No one is going to END hunger or poverty or bullying or depression or suicide or unhappiness, either. All of those things have been with us forever, too. 

It’s rational for adults to talk about addressing problems or reducing them. It reasonable to talk about creating policies or social controls that penalize behaviors that a lot of people disagree with. 

Calling for an absolute end to human universals isn’t realistic or rational. It’s tantrumy baby talk. 

While we’re at it, let’s talk about “fucking” things?

FUCK Trump. FUCK racism. FUCK sexism. FUCK cancer.

None of that means anything. It makes you sound like a kid who just learned a swear word, or someone trying to sound tough. 

I’m not averse to colorful language and my speech occasionally veers between causal and vulgar. I’ll drop a “fuck” if it feels natural in the course of communicating. But I’m not under any illusion that swearing makes me sound tough or lends any weight to my opinion. 

Like, “oh, someone said FUCK, I guess they’re really serious and I should pay attention.” 

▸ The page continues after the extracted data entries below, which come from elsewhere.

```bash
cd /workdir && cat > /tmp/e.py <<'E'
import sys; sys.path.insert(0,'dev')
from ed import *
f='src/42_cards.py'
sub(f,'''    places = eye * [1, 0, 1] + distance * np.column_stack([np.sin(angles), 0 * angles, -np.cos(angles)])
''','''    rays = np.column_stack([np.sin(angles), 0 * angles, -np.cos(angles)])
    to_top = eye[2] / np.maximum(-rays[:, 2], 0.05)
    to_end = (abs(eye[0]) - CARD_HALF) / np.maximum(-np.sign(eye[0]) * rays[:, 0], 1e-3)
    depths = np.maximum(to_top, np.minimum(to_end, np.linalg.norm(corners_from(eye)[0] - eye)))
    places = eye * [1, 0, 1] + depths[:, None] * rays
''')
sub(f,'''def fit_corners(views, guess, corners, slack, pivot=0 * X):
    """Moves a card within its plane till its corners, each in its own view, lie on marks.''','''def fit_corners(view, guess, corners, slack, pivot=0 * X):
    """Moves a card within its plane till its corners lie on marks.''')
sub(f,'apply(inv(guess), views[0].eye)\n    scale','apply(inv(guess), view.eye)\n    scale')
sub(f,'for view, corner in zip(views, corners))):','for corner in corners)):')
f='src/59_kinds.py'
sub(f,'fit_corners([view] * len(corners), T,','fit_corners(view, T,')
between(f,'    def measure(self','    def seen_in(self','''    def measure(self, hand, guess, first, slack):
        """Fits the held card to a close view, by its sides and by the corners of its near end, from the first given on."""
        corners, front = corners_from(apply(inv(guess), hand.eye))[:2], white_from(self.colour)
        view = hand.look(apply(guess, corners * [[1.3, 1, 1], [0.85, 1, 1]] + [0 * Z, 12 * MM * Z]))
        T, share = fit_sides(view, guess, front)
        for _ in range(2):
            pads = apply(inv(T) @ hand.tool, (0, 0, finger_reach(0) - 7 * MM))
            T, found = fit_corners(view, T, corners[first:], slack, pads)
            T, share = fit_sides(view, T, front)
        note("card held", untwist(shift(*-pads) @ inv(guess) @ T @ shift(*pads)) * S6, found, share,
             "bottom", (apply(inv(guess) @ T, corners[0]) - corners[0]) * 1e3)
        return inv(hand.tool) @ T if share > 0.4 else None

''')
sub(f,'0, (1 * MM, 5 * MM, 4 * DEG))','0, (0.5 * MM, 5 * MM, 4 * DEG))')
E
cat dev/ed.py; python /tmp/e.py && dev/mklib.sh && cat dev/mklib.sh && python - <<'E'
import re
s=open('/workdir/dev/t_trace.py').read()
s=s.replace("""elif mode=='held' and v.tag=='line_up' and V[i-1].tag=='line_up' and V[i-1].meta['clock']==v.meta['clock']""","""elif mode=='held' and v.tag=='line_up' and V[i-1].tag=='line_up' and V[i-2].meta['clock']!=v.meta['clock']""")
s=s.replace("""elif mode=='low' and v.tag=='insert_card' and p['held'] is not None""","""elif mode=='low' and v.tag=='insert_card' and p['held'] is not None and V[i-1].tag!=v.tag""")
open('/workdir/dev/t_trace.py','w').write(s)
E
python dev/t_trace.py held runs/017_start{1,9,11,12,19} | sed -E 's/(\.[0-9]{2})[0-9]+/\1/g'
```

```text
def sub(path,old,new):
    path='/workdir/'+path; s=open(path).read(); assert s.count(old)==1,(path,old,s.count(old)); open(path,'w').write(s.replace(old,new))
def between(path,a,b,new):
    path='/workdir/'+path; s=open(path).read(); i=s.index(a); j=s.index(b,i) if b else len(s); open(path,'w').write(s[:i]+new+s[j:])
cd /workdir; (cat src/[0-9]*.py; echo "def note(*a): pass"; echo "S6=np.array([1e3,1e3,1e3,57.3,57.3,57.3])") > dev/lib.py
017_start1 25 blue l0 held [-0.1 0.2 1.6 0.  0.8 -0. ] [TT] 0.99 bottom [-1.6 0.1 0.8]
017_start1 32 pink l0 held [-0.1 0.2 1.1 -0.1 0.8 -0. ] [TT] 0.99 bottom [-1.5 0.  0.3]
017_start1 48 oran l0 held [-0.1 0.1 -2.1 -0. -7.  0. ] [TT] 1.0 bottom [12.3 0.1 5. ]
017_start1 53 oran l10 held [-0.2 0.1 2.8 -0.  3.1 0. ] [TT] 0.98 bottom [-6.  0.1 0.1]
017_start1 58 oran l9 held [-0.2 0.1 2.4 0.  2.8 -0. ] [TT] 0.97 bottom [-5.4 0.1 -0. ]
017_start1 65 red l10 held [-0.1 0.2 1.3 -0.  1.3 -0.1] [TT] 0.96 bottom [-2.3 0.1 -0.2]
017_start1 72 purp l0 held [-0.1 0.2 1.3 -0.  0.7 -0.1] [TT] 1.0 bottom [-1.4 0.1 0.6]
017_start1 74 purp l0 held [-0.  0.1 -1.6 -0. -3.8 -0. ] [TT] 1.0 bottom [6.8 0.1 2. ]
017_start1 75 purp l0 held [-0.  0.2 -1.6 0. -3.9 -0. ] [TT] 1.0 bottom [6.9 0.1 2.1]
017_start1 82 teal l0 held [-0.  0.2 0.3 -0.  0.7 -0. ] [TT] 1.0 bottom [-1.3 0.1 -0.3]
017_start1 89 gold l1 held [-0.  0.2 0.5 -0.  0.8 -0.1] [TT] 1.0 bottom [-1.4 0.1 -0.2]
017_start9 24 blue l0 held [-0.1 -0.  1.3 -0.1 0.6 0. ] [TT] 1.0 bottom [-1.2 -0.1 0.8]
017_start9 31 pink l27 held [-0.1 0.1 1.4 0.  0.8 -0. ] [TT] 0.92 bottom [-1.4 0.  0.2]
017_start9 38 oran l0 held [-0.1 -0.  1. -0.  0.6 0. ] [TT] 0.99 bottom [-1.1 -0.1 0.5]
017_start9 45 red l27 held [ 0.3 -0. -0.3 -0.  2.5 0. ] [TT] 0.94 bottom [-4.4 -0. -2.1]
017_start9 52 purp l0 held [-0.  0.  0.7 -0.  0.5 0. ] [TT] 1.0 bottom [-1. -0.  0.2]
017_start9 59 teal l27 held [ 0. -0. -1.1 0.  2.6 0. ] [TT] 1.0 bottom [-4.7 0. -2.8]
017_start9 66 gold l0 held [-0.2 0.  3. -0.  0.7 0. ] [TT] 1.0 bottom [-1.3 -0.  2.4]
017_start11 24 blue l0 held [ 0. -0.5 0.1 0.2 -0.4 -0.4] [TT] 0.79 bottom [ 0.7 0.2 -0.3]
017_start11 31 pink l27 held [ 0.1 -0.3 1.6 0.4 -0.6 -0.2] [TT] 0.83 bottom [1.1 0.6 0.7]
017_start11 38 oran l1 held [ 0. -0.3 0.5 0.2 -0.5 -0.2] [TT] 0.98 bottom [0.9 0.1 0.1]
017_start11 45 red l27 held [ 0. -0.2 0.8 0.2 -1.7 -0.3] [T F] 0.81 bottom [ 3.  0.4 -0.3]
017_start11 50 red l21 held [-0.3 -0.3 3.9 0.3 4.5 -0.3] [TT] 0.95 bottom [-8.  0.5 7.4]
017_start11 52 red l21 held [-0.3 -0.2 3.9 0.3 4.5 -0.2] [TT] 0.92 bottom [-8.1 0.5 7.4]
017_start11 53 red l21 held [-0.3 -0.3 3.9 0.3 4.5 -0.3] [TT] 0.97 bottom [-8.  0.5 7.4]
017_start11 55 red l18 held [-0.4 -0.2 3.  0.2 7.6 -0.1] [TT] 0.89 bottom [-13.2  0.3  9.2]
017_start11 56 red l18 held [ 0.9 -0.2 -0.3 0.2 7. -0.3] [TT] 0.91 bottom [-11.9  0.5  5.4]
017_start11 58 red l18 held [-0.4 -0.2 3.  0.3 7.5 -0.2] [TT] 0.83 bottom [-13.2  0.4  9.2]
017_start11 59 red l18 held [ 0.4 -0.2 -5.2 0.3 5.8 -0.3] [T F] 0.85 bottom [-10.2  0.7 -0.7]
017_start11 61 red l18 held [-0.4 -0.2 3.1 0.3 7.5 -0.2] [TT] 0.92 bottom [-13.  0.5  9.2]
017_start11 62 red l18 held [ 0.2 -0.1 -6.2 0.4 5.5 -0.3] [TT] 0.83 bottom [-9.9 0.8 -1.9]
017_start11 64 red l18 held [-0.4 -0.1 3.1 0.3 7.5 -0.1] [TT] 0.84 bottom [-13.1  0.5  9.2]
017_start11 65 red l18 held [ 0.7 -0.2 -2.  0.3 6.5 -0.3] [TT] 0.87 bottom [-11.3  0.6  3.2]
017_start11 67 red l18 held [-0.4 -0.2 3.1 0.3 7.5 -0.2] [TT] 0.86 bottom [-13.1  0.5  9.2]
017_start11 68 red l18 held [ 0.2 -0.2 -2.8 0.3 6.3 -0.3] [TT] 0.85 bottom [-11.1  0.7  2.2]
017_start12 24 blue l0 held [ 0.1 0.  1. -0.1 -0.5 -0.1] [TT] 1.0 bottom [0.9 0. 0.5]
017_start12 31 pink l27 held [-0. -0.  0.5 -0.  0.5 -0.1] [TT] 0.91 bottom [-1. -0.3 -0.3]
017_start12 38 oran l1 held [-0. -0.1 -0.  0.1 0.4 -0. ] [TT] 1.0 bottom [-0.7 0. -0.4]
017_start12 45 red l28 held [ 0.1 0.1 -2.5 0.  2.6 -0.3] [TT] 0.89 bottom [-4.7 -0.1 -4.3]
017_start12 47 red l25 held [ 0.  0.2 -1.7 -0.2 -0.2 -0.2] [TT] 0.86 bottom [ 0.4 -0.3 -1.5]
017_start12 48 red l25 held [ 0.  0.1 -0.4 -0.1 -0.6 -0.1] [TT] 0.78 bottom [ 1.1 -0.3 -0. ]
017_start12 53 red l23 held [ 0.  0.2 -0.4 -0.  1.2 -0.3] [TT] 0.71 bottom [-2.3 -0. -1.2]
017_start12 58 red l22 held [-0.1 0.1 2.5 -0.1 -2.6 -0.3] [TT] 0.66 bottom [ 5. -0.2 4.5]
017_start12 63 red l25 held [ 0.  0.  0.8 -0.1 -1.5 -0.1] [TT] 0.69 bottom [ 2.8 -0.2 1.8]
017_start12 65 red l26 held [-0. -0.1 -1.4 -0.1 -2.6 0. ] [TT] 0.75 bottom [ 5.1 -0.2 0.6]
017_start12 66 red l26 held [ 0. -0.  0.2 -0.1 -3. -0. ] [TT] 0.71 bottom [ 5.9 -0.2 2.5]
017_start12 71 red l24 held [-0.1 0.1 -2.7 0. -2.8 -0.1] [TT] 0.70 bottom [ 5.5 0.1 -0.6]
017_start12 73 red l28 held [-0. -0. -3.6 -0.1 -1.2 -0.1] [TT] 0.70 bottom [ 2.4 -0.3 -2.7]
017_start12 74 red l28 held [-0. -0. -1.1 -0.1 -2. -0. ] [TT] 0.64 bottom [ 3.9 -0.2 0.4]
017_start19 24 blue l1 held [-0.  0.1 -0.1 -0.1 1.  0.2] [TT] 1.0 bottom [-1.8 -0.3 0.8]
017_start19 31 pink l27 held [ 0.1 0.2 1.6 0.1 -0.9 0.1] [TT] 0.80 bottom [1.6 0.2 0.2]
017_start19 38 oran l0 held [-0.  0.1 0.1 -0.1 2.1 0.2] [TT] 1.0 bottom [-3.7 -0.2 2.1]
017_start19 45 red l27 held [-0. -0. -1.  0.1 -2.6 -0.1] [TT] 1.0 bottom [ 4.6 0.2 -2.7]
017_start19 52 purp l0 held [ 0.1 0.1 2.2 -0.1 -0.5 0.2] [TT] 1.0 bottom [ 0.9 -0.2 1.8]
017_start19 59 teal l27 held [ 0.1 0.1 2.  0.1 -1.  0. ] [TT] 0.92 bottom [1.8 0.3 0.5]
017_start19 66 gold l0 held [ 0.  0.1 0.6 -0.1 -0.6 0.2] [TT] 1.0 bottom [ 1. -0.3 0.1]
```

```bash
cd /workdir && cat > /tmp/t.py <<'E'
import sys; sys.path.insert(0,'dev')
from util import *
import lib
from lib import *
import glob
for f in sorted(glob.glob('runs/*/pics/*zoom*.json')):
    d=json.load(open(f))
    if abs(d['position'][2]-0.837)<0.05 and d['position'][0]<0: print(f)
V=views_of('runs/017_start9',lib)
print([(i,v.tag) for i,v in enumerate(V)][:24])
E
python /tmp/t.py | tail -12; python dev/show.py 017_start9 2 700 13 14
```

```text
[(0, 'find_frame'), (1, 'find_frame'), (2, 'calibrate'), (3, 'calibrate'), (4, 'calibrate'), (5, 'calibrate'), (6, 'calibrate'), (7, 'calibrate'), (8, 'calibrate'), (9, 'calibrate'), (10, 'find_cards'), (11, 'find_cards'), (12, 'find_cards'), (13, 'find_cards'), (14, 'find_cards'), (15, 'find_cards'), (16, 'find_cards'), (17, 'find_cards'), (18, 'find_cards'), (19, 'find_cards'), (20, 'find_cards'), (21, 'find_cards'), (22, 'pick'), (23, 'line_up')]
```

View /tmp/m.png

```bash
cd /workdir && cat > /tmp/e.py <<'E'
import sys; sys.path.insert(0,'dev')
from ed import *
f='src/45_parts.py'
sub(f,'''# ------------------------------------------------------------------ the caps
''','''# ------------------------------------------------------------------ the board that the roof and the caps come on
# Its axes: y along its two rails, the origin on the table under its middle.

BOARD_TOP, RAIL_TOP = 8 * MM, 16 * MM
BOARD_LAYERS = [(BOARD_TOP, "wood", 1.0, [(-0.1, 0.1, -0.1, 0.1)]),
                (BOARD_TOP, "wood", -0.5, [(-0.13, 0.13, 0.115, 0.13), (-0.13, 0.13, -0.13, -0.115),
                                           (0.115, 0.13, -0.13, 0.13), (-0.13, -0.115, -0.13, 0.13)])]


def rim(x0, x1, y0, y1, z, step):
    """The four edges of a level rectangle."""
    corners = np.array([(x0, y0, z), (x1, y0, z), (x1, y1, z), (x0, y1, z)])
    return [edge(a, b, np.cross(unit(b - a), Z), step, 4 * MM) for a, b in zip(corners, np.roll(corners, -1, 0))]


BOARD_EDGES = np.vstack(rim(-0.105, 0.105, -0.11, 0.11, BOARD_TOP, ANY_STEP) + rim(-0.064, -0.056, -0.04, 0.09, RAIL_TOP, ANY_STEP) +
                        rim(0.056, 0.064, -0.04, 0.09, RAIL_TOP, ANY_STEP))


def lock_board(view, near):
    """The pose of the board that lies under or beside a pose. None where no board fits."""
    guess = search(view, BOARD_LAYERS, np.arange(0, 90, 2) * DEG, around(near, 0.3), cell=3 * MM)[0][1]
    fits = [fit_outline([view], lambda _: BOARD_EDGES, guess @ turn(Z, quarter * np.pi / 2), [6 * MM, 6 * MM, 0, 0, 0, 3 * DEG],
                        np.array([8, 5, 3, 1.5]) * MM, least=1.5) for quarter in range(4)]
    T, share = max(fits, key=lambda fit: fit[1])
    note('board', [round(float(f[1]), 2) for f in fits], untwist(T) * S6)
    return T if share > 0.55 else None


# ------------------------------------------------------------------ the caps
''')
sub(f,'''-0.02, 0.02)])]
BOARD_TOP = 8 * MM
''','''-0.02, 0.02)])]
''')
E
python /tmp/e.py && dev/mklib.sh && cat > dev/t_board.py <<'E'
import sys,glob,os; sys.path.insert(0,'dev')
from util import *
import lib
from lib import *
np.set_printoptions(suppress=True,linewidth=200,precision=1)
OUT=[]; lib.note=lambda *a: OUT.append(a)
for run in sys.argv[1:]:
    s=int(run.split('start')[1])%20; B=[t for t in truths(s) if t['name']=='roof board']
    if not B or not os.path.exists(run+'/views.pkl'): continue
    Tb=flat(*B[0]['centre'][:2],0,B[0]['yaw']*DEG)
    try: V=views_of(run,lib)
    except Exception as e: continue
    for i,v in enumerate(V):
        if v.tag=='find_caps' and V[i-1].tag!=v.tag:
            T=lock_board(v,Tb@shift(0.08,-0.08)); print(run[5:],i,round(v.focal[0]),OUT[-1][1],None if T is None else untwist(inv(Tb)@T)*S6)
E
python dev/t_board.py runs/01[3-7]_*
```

No, actually it just makes you sound like a mad, bitchy, little brat who doesn’t have anything substantive to say. Adolescent, at best. 

It’s like giving someone the finger, another thing that rolls my eyes in adults. When my buddy passes me in his truck and gives me the finger, and I give one back, it’s funny, because it’s a joke. If he were really angry with me, or wanted to start an argument, he wouldn’t give me the finger, because it’s a childish gesture of impotence. The middle finger says, “FUCK YOU DAD!(for taking away my allowance.)” It says, “I’m mad, but I can’t do anything about it,” or, “I never mentally graduated from junior high school.” 

People think these kinds of impotent expressions of anger make them sound serious, but they don’t. I read an article by some woman recently claiming that something men did had her “feeling stabby.”

Really, you “feel” like stabbing someone? Is that within the realm of possibility — is that something you would actually ever do? No. The fact that you have to add a cutesy “y” to the end of it indicates that. It’s attention-seeking baby talk.

Metaphor and hyperbole and even a little melodrama are sometimes useful tools in writing and I use them myself — because they’re evocative — but they are also easily overused and overdone. As with most things, context matters. 

I’d advocate for the END of baby talk, but then I’d be baby-talking myself. 

I realize that, just as there will always be rape and murder, there will always be absurd, naive and childish adults in the world. Because I’m an adult and I wasn’t born yesterday. 

However, babytalk is a tendency that can be addressed and reduced. If you want serious people to take your opinion seriously, and you want them to actually consider your input instead of merely humoring you — like someone nodding at a baby — you should probably avoid it.